- Owens as he appears on the cover of "The Hukilau Song" record album.

Background information
- Born: John Milton Owens October 17, 1912 Tulsa, Oklahoma, United States
- Died: January 26, 1982 (aged 69) Phoenix, Arizona, United States
- Occupations: Singer-songwriter, pianist
- Instrument: Piano

= Jack Owens (singer-songwriter) =

John Milton Owens (October 17, 1912 – January 26, 1982) was a singer-songwriter, pianist, and star of the longest running network radio show Don McNeil's Breakfast Club. He was known as "The Cruising Crooner" because of his unique showmanship of cruising through mostly female audiences attending the live Breakfast Club broadcasts, and crooning love ballads to the blushing and giggling women, often singing directly to them, one at a time, sitting on their laps, and nuzzling close to them.

Owens was born in Tulsa, Oklahoma. From his start in small, local Chicago radio stations holding up applause signs and his brief performances in vaudeville, to his fame on NBC and ABC as a radio singing star with movie star looks, Owens found ways to stay in the spotlight in popular music with catchy songs, love ballads, and even Hawaiian songs. Some of his music even appeared in such movies as San Antonio Rose in 1941 and From Here to Eternity in 1953.

Owens, who married fellow Chicago radio star Helen Streiff in the early 1930s, started his recording career with independent label, Tower Records, and then after the huge success of "The Hukilau Song", and "I'll Weave a Lei of Stars for You" in 1948, he was signed to Decca, the biggest label at the time.

Overlooked or forgotten by many today, Owens was America's 10th favorite male vocalist from 1936 to 1944. He was best known for writing or co-writing such successful tunes as "The Hut-Sut Song", "Hi, Neighbor", "How Soon", "The Hukilau Song", and "I'll Weave a Lei of Stars for You". He either wrote, co-wrote, composed, recorded, or some combination of these music credits, more than 50 songs spanning from the mid-1930s to the early 1960s.

He also had his own TV show, The Jack Owens Show (aka The Brunch Bunch), during the pioneer days of TV of the early 1950s, and even received two Emmy nominations.
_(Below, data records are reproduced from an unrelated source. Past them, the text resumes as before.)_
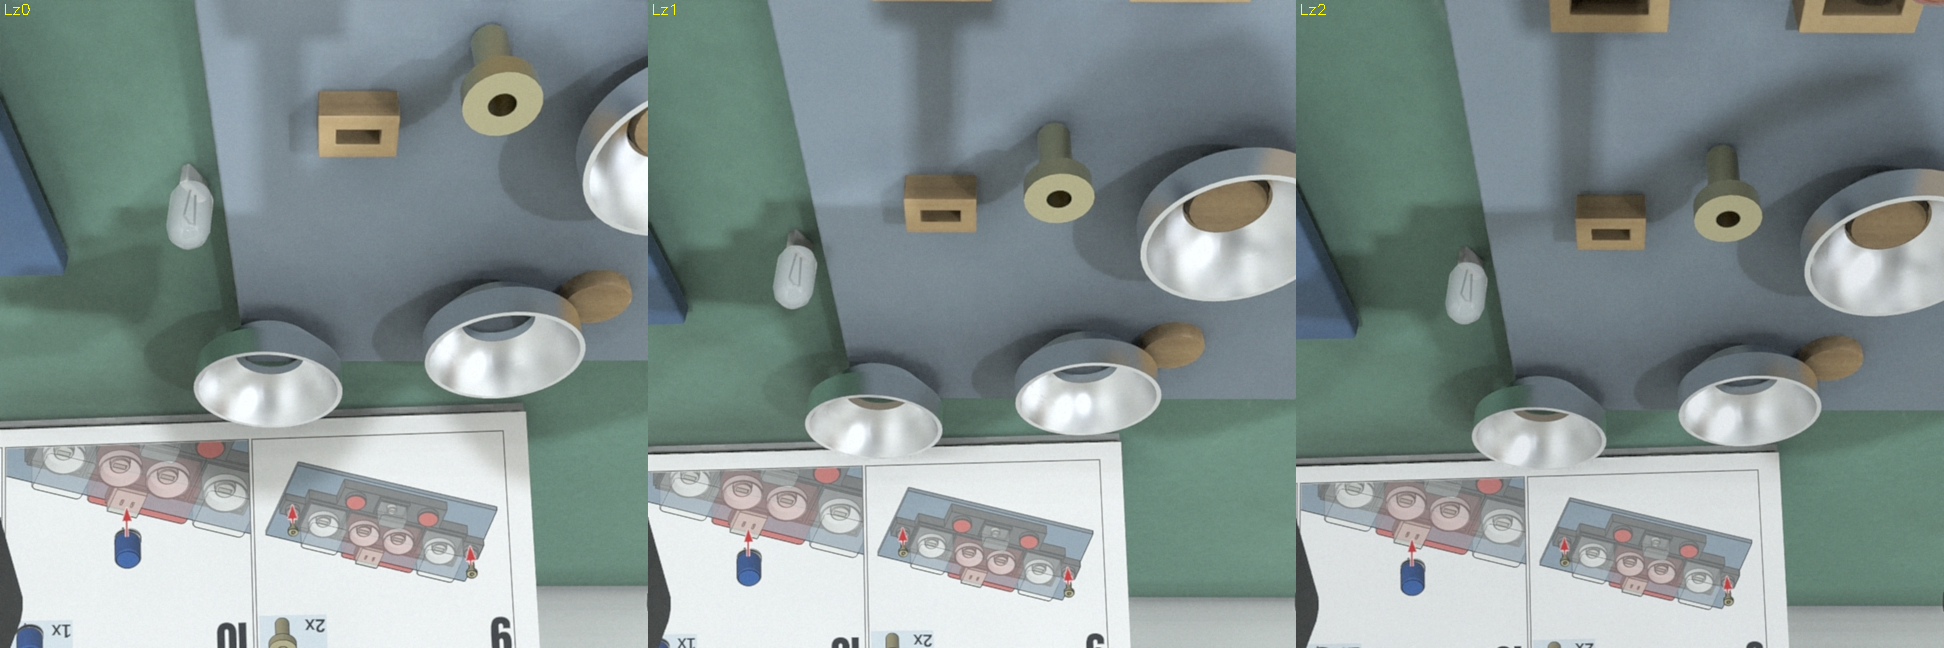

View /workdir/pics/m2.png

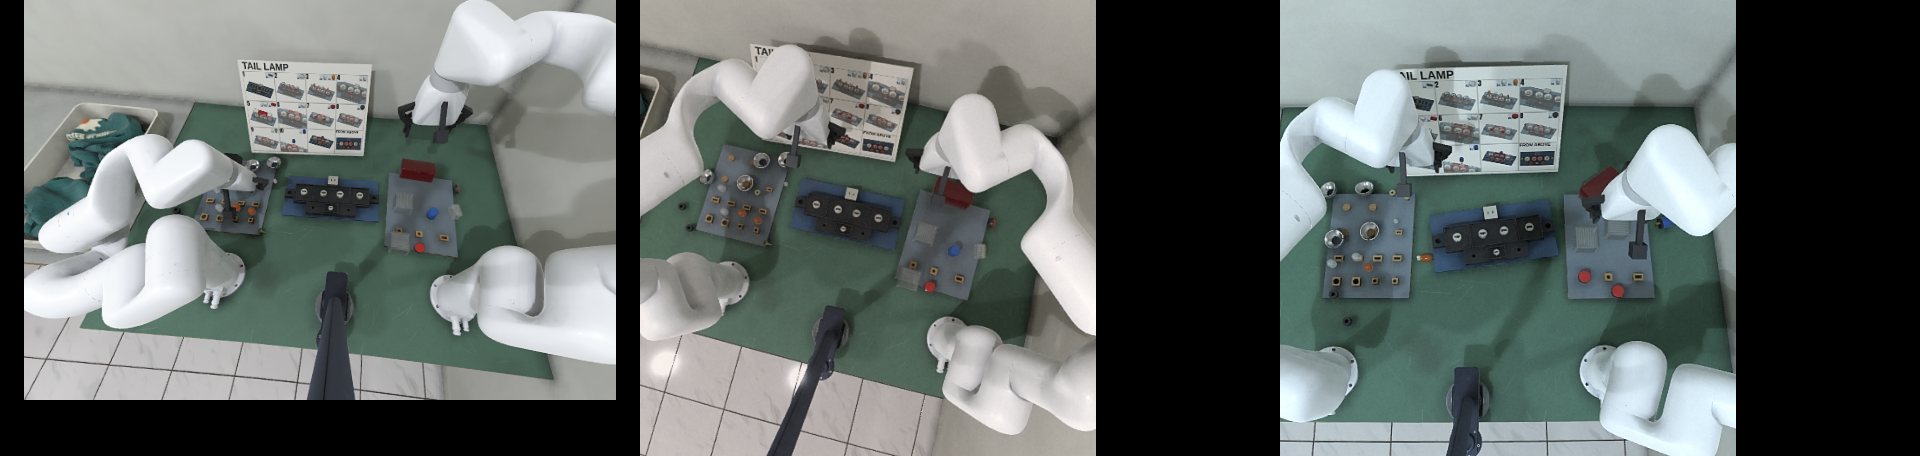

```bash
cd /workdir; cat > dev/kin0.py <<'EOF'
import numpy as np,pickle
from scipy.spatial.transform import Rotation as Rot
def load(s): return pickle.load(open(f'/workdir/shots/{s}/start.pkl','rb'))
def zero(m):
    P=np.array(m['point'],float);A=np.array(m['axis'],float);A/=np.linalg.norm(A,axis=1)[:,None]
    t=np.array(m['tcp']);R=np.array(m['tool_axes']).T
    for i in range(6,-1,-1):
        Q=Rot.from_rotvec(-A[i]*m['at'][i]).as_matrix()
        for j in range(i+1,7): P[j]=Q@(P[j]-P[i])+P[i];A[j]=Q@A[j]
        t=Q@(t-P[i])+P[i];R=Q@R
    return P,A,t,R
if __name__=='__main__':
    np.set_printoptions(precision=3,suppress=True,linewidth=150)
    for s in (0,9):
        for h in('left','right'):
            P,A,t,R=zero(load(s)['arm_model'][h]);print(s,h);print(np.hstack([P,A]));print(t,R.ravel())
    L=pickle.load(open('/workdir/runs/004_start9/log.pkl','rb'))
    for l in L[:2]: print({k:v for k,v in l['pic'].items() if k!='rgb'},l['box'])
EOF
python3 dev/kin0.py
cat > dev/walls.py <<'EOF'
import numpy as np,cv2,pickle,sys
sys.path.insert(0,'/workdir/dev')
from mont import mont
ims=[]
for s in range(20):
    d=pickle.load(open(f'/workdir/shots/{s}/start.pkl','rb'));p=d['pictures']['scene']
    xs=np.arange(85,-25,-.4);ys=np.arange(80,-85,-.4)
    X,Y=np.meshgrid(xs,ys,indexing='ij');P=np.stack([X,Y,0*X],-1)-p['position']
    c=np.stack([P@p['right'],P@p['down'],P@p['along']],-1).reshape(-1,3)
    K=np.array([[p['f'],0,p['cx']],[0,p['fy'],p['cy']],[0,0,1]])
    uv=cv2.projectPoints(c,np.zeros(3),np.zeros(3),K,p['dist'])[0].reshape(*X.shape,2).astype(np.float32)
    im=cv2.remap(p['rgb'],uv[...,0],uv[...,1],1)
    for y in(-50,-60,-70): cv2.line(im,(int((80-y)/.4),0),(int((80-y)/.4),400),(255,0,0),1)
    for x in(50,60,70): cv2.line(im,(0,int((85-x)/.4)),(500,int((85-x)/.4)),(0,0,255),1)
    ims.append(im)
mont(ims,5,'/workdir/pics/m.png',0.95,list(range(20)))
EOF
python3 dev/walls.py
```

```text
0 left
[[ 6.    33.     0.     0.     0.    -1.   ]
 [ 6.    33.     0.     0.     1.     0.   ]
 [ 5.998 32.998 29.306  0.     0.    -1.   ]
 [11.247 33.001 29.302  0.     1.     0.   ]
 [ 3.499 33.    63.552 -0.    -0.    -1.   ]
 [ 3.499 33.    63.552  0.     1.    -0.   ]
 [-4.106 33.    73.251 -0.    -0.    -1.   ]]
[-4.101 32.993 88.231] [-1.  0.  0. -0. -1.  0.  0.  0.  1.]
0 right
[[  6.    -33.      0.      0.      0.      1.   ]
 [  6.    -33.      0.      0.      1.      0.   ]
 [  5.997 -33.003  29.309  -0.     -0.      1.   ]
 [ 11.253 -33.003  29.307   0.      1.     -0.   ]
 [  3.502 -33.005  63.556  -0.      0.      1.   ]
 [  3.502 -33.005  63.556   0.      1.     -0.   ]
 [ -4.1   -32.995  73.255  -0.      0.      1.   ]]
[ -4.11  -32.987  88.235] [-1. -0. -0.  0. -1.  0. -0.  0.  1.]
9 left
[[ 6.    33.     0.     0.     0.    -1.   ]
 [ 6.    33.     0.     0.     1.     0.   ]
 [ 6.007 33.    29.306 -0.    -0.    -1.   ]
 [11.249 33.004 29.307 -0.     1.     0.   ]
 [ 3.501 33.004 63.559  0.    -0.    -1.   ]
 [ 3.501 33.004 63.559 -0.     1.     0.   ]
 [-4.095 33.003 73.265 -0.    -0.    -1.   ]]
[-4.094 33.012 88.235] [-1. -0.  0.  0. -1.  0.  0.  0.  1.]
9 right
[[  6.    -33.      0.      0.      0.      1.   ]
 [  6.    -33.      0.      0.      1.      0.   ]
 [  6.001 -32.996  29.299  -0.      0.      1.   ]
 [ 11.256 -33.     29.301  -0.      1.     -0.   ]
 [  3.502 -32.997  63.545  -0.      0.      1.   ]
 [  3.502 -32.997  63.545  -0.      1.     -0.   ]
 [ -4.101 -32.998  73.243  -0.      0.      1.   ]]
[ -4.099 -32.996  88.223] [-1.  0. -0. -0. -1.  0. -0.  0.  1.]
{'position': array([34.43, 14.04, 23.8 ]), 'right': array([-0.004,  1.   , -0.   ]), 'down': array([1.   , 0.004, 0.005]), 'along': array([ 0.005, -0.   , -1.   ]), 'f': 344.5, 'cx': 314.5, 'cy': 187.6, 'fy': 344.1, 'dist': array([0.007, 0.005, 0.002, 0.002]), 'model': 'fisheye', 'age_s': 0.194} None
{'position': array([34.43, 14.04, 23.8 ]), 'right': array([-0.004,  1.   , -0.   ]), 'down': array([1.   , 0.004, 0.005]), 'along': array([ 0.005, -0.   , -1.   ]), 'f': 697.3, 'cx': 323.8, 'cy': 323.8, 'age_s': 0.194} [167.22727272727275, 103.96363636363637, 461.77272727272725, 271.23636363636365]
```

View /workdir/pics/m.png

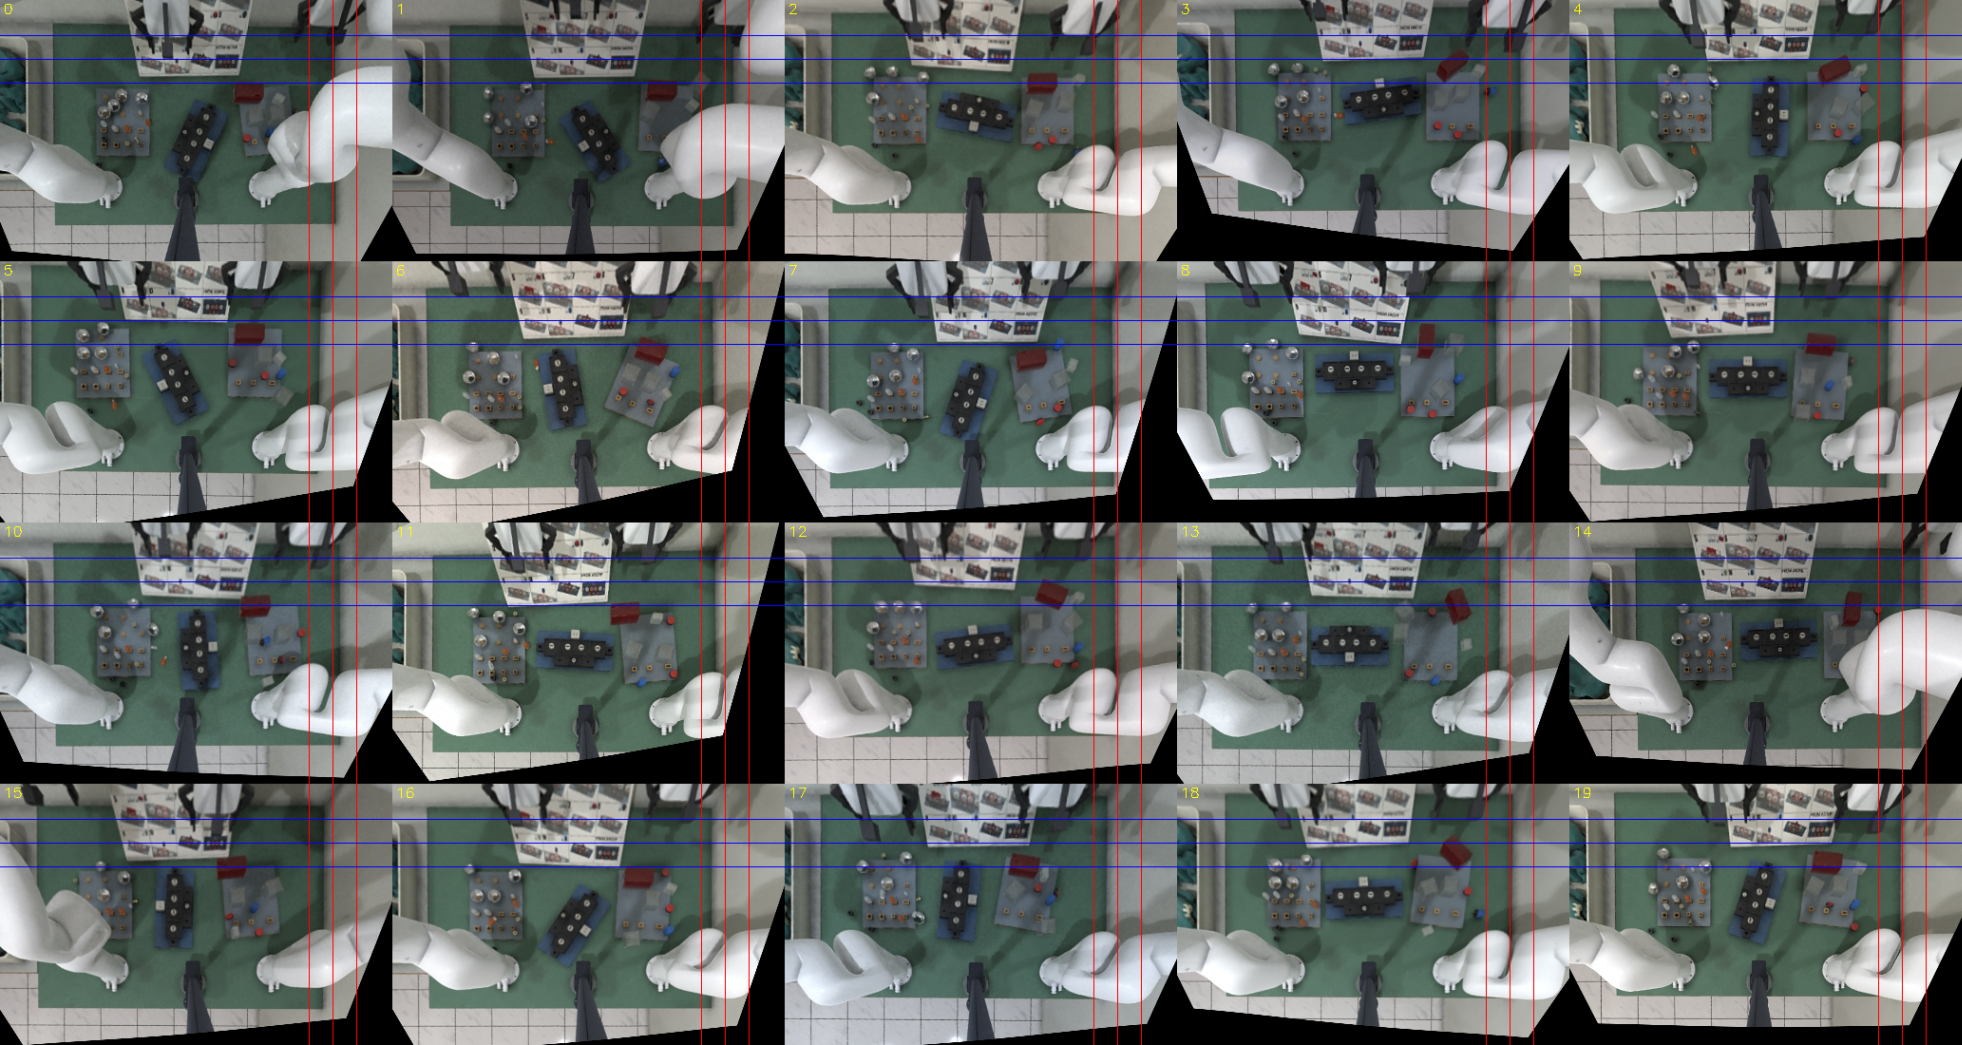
Though his songs have been covered by numerous well-known artists – Gene Autry, Roy Rogers, Bing Crosby, Freddy Martin, The Merry Macs, Andy Williams, Perry Como, Dinah Shore, Woody Herman, Vaughn Monroe, the Glenn Miller Orchestra, Kay Kyser Orchestra, Sammy Kaye Orchestra, Nat "King" Cole, Orrin Tucker, Spike Jones, Pat Boone, Ferlin Husky, The Platters, The Cadets / The Jacks (of "Why Don't You Write Me" fame), Alfred Apaka, Don Ho and Frank Sinatra – they have not always been correctly credited to him, have lacked adequate information about him, or have been misattributed to blues singer Jack Owens.

Owens retired from show business in 1957 and worked in real estate in Phoenix. Although he co-wrote "Back In Aloha Land" in 1963, and he co-wrote "I'm The Only One That Wants Me" in 1965, the pop era of music he once embraced and sang had gone by the wayside, falling in the shadows of rock and roll and the Beatles.

He served as honorary mayor of Pacific Palisades, California from 1955 to 1957. Owens appeared in a Mae West movie, The Heat's On.
His music publishing company, Owens-Kemp Music Co. was located in Hollywood, where the present day Walk of Fame is located.
He was also the uncle of Roger Owens, the famed peanut vendor at Dodger Stadium.

Jack Owens died in Phoenix, Arizona, aged 69, on January 26, 1982.